A Characterization of Semi-Supervised Adversarially-Robust PAC Learnability
- URL: http://arxiv.org/abs/2202.05420v3
- Date: Sun, 5 May 2024 20:00:33 GMT
- Title: A Characterization of Semi-Supervised Adversarially-Robust PAC Learnability
- Authors: Idan Attias, Steve Hanneke, Yishay Mansour,
- Abstract summary: We study the problem of learning an adversarially robust predictor to test time attacks in the semi-supervised PAC model.
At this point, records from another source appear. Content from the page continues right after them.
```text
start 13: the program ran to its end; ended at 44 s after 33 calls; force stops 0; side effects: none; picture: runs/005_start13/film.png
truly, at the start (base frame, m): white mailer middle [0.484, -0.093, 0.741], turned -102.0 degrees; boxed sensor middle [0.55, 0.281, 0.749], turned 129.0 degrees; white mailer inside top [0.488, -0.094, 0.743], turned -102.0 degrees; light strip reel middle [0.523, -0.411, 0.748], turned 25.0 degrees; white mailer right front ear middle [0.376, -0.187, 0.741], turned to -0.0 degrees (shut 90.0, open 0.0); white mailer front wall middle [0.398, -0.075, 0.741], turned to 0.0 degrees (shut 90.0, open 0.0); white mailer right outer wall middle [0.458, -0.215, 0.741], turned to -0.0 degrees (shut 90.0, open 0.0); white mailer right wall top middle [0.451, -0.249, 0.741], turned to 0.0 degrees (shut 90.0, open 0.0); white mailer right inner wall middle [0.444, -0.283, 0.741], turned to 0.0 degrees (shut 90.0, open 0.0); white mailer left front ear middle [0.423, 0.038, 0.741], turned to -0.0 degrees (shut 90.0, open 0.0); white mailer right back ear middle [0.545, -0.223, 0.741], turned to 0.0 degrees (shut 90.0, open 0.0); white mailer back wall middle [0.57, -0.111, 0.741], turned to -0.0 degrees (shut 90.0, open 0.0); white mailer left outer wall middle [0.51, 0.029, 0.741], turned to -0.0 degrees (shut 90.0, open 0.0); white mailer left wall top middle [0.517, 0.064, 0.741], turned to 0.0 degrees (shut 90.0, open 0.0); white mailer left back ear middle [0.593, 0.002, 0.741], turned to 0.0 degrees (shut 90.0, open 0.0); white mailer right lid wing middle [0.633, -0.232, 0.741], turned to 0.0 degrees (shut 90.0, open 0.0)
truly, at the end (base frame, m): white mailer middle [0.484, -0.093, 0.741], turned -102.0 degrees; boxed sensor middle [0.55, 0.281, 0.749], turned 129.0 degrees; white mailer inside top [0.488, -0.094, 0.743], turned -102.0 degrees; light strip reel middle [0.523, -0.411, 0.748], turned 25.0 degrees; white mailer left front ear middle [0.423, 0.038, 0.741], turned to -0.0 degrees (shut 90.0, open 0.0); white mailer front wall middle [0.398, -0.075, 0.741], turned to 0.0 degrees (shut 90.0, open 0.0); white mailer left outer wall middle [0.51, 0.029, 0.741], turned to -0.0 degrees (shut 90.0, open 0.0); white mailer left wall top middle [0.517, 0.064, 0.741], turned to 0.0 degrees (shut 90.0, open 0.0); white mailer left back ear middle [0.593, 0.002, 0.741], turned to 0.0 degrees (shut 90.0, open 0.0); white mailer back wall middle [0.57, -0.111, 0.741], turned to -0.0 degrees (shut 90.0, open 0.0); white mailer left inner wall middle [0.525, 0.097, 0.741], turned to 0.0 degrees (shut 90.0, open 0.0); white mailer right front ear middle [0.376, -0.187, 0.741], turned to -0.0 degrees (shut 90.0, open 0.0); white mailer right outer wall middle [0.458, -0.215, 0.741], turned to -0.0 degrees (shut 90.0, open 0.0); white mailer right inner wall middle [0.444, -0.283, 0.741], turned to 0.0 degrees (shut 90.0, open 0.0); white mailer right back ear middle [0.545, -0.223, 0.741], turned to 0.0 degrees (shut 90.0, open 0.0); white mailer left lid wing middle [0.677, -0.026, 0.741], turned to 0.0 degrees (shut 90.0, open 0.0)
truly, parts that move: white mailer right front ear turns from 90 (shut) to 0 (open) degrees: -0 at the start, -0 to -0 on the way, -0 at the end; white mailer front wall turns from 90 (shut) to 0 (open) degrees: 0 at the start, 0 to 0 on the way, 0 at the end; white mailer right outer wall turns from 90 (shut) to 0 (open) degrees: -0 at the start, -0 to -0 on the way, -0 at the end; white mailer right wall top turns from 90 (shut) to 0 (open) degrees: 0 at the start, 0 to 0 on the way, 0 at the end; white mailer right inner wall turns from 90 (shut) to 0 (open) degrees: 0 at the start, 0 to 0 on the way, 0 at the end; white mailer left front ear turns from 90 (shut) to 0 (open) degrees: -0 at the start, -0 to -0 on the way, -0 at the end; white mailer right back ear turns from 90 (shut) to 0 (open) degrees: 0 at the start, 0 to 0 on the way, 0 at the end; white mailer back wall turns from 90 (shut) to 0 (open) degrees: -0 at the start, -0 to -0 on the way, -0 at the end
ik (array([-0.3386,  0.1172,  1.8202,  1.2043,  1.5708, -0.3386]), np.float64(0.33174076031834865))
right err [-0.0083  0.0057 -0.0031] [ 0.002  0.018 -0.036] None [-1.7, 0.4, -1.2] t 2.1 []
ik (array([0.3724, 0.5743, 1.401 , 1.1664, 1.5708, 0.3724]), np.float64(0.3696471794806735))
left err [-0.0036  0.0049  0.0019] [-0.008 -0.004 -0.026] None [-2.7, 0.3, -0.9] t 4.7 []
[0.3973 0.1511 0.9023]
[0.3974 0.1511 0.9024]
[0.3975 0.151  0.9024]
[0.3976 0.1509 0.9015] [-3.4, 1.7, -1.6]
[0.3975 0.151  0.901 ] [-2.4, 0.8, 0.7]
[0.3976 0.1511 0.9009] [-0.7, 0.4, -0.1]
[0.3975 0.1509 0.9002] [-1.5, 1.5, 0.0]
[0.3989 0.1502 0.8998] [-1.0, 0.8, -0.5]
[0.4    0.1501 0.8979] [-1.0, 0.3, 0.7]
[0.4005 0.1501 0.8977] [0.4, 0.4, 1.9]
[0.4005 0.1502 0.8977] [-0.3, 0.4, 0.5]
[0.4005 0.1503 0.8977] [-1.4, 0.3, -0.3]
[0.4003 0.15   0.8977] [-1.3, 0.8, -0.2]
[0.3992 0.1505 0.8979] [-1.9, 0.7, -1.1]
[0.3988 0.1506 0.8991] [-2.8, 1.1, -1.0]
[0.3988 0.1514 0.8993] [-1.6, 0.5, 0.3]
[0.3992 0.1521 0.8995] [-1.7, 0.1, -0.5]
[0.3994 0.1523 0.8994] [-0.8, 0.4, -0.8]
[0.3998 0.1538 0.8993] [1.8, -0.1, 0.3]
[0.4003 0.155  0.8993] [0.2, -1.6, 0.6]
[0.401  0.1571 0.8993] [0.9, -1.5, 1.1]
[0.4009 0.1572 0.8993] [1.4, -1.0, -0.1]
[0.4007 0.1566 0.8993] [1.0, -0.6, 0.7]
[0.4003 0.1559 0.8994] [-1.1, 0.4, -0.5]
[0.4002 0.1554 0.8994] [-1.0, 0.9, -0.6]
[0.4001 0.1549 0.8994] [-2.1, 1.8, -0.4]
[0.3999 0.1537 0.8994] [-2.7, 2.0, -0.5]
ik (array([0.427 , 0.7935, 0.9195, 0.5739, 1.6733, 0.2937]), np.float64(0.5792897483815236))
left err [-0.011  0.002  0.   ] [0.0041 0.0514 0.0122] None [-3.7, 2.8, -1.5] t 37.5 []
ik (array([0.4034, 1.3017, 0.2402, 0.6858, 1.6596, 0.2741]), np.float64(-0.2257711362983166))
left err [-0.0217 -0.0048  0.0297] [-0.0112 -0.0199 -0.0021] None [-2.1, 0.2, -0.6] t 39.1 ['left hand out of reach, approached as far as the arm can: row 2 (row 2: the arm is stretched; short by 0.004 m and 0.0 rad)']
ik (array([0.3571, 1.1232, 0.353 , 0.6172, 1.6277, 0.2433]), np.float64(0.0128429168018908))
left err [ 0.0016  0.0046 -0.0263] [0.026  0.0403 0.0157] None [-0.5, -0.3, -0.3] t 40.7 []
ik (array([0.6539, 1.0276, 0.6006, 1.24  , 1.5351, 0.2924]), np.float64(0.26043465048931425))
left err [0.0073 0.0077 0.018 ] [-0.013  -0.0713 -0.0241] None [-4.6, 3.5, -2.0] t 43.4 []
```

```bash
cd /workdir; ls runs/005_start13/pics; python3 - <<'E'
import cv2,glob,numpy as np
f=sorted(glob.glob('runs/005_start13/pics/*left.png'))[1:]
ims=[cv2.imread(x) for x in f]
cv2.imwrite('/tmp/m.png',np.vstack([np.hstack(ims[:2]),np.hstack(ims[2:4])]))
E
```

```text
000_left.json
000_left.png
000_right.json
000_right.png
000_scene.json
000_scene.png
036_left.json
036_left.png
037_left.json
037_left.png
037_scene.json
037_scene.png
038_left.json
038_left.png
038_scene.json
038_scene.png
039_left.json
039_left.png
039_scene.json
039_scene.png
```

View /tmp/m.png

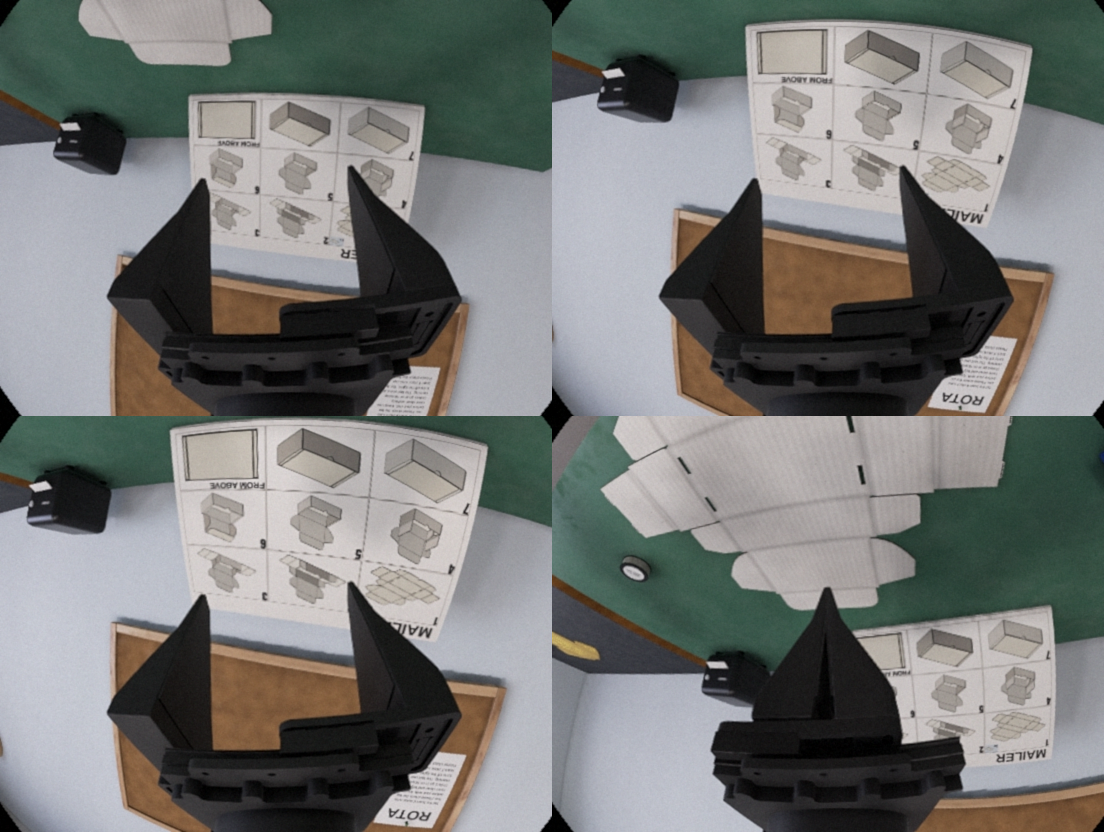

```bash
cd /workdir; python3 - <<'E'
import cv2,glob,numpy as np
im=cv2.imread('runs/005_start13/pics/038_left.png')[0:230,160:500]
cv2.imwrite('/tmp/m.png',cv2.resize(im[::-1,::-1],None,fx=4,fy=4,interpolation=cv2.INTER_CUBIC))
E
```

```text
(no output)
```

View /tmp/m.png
We show that there is a significant benefit in semi-supervised robust learning even in the worst-case distribution-free model.
- Score: 57.502573663108535
- License: http://arxiv.org/licenses/nonexclusive-distrib/1.0/
- Abstract: We study the problem of learning an adversarially robust predictor to test time attacks in the semi-supervised PAC model. We address the question of how many labeled and unlabeled examples are required to ensure learning. We show that having enough unlabeled data (the size of a labeled sample that a fully-supervised method would require), the labeled sample complexity can be arbitrarily smaller compared to previous works, and is sharply characterized by a different complexity measure. We prove nearly matching upper and lower bounds on this sample complexity. This shows that there is a significant benefit in semi-supervised robust learning even in the worst-case distribution-free model, and establishes a gap between the supervised and semi-supervised label complexities which is known not to hold in standard non-robust PAC learning.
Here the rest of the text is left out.